Inmitten dieses Geschehens stehen die Aktienanalysten. Gaben sie sich während des Ausverkaufs im Dezember eher kleinlaut, preisen sie ihre "Ware" mittlerweile wieder lauthals an. Je lauter, desto besser.

Das dürfte sich wohl auch Mark Purcell von Morgan Stanley gedacht haben. Der bekannte Pharmaanalyst erhöht sein Kursziel für die Genussscheine von Roche auf 316 (zuvor 307) Franken und empfiehlt die Papiere mit "Overweight" zum Kauf.

Purcell hält die Angst vor einer Umsatzerosion bei Schlüsselmedikamenten wie Rituxan, Avastin oder Herceptin für übertrieben. Gleichzeitig lobt er die hohe Innovationskraft des Pharma- und Diagnostikkonzerns aus Basel und schwört seine Anlagekunden stattdessen auf die nächste Welle von neuen Produkten ein. Um die jeweilige Wahrscheinlichkeit einer Marktzulassung bereinigt, sieht der Analyst die besagten Medikamente ab dem Jahr 2028 mehr als 28 Milliarden Dollar zum Jahresumsatz beitragen.

Unter gewissen Umständen traut man den Genussscheinen von Roche bei Morgan Stanley über die nächsten zwölf Monate gar einen Vorstoss auf 414 Franken zu. Das entspräche aus heutiger Sicht einem Kursanstieg um mehr als 50 Prozent.

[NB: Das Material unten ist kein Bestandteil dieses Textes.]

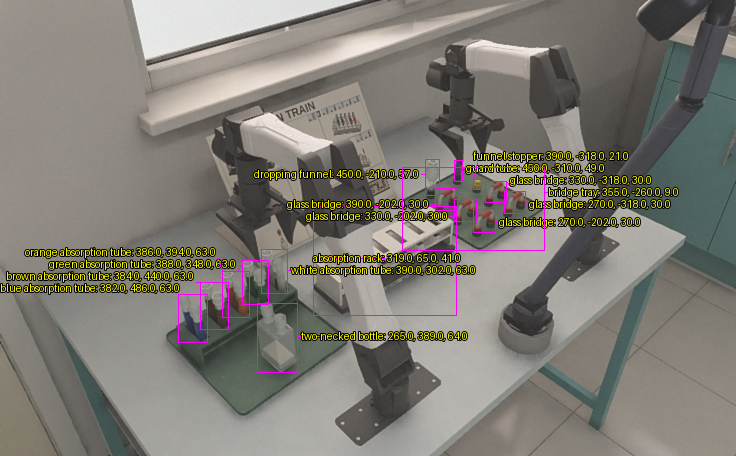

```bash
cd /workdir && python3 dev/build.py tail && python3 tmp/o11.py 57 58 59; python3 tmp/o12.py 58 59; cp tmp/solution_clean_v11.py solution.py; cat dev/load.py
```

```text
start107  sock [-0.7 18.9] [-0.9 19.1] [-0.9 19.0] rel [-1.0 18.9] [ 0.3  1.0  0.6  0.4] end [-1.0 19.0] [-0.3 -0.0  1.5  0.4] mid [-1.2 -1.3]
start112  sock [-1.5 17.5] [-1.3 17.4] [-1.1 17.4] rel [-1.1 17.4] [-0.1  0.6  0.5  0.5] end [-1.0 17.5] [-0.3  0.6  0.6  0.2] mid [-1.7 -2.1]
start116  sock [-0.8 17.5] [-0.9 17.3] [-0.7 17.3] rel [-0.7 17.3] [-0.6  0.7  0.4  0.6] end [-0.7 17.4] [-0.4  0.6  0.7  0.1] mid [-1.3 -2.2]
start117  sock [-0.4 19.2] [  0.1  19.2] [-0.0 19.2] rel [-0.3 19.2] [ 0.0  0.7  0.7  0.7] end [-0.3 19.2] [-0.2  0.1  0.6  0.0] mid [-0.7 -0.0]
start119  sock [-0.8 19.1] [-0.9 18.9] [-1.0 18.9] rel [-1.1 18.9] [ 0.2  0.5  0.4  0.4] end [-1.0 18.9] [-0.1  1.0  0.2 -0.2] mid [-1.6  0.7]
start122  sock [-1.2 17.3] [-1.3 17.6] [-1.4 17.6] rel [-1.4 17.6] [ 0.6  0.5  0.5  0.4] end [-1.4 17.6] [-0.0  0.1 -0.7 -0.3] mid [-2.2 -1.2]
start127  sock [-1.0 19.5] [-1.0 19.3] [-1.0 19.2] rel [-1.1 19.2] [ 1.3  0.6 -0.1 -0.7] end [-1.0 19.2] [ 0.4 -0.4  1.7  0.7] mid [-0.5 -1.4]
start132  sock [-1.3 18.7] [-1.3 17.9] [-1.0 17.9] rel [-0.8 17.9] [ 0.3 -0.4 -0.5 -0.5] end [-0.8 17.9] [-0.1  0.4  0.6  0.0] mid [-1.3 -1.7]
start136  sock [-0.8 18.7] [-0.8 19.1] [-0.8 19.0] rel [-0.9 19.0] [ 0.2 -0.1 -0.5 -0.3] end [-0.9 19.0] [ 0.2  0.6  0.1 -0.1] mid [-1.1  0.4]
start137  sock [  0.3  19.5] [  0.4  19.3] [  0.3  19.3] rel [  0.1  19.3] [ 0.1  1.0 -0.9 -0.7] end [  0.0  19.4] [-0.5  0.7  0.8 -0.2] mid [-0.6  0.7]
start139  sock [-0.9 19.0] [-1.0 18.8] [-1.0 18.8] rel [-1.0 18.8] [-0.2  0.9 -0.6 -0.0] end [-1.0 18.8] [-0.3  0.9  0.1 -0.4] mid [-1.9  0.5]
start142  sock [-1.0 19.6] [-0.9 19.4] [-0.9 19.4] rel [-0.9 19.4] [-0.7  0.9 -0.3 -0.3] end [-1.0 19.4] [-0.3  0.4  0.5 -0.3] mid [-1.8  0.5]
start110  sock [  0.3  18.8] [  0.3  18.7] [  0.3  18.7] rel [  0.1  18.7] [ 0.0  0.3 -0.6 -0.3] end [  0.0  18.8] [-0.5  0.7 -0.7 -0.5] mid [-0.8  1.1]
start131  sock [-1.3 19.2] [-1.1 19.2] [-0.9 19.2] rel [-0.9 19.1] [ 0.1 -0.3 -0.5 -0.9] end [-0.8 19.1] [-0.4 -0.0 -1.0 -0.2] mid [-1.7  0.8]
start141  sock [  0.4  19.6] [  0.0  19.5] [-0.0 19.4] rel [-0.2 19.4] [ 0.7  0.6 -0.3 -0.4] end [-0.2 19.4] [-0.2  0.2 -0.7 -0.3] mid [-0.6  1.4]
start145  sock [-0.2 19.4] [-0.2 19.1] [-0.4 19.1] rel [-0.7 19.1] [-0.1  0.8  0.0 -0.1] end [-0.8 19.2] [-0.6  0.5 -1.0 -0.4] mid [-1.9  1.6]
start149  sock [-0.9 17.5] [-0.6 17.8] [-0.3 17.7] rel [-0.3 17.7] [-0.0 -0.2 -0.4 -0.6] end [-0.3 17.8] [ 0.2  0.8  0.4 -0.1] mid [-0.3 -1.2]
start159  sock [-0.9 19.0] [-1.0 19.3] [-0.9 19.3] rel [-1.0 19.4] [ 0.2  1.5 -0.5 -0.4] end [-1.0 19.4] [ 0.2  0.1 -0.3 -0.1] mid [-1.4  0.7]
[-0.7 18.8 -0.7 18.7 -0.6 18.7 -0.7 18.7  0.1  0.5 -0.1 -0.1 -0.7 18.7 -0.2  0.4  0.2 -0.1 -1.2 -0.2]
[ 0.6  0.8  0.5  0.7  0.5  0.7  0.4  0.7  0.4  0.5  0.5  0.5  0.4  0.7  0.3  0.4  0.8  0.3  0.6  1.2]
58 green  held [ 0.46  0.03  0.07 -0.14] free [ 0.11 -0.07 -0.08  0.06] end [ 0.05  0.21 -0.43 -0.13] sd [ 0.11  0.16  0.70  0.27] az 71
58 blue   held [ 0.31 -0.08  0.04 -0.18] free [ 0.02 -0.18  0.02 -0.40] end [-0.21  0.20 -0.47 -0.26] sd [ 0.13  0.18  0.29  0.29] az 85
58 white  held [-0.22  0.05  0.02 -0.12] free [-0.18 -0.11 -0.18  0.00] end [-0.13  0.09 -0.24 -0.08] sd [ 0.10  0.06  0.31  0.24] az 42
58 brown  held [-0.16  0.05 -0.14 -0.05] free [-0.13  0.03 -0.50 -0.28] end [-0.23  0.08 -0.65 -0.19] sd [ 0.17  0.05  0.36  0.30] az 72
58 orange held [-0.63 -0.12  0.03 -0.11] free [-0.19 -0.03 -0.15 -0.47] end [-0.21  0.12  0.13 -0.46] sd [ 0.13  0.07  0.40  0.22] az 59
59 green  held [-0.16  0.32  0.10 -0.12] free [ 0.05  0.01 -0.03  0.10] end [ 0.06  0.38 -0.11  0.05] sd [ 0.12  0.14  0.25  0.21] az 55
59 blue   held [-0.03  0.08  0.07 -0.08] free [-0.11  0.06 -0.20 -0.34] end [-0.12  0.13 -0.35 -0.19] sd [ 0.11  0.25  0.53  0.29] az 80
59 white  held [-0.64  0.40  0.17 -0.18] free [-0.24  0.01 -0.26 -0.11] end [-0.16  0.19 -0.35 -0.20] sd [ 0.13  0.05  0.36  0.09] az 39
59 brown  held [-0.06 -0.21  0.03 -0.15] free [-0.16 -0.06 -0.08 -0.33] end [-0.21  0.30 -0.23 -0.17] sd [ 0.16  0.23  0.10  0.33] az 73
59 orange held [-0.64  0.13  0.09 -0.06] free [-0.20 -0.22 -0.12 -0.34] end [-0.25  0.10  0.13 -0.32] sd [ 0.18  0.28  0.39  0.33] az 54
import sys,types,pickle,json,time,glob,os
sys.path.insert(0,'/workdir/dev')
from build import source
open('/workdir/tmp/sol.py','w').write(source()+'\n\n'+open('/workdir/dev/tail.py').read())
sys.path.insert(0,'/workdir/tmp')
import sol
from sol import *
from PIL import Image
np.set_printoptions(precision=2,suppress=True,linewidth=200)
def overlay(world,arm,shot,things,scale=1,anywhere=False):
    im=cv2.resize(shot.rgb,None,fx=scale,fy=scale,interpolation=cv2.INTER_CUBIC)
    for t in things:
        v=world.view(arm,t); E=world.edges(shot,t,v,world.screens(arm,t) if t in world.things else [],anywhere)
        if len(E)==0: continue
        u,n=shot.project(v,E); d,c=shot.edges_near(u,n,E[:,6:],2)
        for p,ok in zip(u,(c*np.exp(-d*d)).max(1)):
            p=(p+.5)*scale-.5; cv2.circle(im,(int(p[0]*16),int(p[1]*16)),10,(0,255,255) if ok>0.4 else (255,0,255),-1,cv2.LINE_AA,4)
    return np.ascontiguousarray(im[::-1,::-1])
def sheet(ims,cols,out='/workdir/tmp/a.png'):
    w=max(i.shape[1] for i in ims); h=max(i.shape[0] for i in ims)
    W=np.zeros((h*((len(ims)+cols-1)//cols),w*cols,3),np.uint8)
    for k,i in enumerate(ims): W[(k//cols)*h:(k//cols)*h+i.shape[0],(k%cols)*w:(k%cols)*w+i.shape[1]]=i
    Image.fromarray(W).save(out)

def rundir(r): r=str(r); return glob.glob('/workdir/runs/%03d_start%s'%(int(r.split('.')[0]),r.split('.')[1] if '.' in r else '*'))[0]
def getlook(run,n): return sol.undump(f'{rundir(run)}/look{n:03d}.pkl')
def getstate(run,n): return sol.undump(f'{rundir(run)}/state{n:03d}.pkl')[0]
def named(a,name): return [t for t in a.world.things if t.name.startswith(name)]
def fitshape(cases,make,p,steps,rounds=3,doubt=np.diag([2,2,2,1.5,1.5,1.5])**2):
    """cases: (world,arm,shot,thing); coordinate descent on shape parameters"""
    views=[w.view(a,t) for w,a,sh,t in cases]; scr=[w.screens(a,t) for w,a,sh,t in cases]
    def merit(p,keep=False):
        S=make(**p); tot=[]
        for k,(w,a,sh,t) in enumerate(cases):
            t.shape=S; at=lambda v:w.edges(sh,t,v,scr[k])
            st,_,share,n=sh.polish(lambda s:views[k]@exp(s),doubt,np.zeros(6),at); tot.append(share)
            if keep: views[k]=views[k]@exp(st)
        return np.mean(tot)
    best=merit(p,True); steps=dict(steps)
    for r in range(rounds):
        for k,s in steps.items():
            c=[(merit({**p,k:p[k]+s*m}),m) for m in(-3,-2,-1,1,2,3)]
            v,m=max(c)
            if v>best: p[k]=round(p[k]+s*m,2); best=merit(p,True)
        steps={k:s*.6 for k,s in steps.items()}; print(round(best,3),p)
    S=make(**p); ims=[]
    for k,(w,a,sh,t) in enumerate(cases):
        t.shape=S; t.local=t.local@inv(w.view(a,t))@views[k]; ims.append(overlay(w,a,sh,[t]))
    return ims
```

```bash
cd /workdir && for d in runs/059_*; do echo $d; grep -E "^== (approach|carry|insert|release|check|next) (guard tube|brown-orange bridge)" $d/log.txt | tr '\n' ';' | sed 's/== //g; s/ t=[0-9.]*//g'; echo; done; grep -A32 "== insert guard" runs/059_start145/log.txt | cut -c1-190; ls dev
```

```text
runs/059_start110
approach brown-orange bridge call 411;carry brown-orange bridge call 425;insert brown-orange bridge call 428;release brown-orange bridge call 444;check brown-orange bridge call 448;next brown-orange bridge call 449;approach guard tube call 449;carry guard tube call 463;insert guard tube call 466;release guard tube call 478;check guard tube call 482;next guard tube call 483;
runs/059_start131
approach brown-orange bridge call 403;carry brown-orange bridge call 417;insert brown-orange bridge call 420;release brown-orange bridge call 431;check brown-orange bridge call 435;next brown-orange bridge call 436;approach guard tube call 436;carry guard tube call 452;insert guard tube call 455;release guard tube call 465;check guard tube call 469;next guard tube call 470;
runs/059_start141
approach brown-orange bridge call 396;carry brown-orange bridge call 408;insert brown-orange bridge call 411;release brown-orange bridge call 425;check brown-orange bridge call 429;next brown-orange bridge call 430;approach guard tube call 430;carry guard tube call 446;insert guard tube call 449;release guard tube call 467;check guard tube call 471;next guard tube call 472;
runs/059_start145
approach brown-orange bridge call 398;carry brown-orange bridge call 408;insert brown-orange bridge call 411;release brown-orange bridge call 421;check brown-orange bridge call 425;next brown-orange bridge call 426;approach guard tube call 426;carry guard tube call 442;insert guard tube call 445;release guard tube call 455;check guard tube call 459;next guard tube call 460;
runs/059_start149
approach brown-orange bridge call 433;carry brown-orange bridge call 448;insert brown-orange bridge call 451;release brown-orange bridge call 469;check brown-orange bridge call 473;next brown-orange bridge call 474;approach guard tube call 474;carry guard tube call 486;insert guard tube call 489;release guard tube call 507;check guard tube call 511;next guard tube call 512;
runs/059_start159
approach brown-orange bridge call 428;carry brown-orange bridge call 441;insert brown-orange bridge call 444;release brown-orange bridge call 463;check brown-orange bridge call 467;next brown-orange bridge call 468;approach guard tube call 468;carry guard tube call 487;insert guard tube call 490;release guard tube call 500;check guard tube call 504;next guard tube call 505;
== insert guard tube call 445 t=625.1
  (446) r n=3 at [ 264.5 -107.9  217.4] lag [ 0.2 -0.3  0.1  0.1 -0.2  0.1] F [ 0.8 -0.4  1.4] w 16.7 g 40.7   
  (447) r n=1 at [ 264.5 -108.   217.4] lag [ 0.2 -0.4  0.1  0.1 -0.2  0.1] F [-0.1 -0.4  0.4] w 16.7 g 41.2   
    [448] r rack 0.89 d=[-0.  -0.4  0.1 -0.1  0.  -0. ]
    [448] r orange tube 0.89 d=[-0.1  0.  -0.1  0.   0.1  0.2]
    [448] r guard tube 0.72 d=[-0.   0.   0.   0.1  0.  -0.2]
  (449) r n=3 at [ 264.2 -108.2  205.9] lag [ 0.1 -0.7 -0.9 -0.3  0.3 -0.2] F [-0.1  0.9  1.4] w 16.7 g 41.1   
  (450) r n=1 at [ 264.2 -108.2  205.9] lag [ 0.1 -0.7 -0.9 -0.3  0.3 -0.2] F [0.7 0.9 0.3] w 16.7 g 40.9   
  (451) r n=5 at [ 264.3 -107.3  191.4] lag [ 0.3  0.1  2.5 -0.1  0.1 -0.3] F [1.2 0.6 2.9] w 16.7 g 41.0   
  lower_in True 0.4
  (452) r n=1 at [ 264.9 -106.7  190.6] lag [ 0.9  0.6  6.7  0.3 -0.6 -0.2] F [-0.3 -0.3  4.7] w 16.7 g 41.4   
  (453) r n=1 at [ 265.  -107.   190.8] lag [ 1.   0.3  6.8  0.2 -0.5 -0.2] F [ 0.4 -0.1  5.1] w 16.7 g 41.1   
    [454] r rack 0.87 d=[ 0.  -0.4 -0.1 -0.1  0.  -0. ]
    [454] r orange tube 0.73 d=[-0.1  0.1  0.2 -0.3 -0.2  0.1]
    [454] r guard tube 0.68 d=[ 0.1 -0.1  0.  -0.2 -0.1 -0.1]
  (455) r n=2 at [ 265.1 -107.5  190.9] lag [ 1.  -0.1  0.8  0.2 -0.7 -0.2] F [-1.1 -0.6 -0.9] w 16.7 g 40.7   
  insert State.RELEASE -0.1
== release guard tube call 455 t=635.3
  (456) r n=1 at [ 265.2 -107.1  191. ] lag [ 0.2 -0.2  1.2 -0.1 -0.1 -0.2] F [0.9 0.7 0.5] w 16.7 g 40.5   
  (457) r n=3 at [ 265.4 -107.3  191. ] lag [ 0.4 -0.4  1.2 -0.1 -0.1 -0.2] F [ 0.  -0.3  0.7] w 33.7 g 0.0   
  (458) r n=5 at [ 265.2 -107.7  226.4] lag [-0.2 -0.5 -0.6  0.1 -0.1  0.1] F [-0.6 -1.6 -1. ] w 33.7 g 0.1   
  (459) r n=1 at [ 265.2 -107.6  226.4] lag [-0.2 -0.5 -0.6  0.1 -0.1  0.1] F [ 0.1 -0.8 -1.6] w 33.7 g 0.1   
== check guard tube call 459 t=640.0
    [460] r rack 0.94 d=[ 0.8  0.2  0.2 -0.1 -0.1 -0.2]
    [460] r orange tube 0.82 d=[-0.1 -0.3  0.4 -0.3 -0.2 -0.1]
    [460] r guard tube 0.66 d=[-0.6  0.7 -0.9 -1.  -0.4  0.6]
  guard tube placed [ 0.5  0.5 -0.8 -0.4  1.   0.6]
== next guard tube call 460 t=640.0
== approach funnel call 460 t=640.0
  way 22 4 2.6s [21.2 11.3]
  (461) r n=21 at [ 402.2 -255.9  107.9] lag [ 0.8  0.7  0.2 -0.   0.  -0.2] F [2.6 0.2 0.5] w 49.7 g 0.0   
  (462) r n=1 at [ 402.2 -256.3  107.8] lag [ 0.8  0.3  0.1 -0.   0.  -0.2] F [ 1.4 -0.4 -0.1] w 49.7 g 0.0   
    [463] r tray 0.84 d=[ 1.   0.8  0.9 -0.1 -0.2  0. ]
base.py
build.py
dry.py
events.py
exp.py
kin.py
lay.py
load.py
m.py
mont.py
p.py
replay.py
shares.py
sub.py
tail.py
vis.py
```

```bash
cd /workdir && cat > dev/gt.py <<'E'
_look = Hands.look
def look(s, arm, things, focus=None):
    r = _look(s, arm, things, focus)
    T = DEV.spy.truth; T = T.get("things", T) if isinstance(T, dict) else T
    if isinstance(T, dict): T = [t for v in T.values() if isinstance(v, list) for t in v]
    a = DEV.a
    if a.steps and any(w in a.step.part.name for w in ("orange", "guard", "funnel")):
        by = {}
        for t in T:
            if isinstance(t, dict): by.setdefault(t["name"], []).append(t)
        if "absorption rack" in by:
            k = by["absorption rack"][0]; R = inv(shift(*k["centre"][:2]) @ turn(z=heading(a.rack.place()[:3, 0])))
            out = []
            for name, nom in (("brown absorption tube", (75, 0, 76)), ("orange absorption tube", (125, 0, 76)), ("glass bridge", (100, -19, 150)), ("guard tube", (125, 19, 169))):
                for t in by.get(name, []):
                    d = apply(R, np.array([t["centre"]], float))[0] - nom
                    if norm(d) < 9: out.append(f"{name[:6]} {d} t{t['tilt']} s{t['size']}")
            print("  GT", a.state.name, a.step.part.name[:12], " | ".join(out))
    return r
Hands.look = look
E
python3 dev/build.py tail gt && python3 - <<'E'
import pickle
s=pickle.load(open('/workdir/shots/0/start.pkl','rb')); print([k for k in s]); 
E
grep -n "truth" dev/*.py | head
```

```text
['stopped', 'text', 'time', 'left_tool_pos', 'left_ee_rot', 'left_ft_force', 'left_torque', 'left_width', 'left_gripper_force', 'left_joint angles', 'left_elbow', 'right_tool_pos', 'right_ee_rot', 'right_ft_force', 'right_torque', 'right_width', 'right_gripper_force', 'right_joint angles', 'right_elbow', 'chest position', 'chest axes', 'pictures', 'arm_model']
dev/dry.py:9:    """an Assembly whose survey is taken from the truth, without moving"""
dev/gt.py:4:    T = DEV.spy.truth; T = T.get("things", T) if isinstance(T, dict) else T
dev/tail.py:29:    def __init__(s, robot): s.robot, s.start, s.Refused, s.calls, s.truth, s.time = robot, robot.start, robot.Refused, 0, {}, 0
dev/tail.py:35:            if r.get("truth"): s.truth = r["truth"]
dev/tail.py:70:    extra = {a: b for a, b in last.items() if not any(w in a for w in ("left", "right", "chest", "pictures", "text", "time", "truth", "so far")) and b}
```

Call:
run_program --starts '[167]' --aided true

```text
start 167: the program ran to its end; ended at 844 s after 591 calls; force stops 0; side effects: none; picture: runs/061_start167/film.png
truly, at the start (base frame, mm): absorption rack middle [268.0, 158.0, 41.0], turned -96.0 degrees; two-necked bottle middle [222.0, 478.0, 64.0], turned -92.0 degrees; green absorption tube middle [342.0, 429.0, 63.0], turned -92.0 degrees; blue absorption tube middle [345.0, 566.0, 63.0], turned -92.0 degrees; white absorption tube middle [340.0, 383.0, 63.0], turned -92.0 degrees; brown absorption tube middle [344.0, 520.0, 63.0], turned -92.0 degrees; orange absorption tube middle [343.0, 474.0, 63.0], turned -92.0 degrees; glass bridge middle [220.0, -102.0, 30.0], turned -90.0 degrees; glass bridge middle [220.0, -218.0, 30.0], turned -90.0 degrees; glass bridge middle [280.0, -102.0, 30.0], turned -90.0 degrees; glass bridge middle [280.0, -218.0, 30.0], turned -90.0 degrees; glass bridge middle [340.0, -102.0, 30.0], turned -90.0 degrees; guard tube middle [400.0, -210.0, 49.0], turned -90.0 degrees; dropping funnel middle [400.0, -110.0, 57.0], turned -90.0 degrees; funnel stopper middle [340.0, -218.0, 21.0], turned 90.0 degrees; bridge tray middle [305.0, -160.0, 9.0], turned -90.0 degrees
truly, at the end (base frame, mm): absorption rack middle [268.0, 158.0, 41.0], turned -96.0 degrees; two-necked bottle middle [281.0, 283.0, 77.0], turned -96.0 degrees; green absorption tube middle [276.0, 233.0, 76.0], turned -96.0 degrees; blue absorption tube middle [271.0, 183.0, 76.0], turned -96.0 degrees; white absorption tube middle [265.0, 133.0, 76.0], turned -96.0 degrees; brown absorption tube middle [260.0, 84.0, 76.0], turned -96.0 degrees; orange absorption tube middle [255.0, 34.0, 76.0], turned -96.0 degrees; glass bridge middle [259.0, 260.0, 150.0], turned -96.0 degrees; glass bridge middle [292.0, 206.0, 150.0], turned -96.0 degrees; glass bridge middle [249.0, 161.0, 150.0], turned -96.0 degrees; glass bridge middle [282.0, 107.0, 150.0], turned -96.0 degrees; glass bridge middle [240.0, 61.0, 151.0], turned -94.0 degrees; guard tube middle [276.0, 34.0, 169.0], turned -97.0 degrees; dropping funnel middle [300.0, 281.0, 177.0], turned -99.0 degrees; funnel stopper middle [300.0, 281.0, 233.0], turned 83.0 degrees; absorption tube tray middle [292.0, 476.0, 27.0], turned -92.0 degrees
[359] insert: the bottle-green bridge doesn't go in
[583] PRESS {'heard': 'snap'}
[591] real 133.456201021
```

Zur Erinnerung: Im Frühsommer letzten Jahres riet dieselbe amerikanische Investmentbank noch mit "Underweight" und einem Kursziel von gerade mal 230 Franken zum Verkauf dieser Valoren. Wer diesem Rat damals Folge leistete, löste keine 220 Franken. Heute kosten die Genussscheine mehr als 270 Franken.

Mit der grossen Kelle richtet hingegen Vontobel bei Straumann an. Der - wie auch Roche - in Basel beheimatete Dentalimplantatehersteller werde den Umsatz noch mindestens über die nächsten fünf Jahre hinweg prozentual zweistellig steigern, so begründet Analyst Daniel Buchta seine Kaufempfehlung für die Aktien des unangefochtenen Weltmarktführers. Um seiner Empfehlung den nötigen Nachdruck zu verleihen, erhöht er auch gleich noch das Kursziel. Mit 910 (zuvor 900) Franken liegt dieses um fast 25 Prozent höher als heute und stellt das bisweilen höchste Kursziel der Commerzbank von 900 Franken in den Schatten.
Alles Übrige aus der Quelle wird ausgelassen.